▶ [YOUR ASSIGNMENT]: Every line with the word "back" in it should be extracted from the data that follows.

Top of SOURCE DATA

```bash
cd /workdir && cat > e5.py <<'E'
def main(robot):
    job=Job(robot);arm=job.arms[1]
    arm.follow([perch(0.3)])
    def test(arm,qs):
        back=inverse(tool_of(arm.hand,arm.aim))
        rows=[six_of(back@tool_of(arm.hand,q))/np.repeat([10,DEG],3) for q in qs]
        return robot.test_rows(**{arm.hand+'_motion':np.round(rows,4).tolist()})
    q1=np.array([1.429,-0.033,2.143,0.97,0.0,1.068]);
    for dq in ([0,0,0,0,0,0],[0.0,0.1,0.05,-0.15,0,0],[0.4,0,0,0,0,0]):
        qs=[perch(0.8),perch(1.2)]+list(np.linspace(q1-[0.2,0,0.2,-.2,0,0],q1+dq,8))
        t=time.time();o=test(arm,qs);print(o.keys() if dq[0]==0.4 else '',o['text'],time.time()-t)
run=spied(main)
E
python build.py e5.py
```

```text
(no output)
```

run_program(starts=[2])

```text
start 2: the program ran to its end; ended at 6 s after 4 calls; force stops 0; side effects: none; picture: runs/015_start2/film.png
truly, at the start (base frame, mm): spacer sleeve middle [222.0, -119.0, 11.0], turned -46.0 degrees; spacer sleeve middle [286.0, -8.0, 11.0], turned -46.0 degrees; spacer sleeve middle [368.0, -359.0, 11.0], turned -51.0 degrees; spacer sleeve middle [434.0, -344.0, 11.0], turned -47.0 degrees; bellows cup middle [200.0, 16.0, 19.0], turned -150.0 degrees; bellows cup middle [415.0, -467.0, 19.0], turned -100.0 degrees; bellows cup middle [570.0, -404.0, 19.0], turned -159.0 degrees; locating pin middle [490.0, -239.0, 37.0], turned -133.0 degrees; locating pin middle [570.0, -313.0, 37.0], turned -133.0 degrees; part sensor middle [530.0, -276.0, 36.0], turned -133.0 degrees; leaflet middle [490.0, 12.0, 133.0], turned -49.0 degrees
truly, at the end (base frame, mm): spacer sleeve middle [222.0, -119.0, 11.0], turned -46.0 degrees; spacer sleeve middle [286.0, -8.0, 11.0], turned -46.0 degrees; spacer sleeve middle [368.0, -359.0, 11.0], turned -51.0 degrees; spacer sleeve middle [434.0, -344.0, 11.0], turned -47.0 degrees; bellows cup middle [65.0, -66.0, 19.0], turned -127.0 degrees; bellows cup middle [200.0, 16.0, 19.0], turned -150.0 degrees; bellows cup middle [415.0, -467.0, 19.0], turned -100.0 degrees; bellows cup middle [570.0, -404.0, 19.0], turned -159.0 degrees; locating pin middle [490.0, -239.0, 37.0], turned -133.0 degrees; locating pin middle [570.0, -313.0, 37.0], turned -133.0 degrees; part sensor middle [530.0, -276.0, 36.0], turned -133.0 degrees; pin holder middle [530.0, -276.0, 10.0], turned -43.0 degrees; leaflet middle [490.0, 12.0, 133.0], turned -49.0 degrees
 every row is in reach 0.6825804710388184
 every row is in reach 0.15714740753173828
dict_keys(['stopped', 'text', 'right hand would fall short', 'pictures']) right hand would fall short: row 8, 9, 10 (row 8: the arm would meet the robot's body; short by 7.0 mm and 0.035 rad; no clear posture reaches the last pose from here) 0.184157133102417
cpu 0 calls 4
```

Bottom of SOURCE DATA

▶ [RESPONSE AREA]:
        back=inverse(tool_of(arm.hand,arm.aim))
        rows=[six_of(back@tool_of(arm.hand,q))/np.repeat([10,DEG],3) for q in qs]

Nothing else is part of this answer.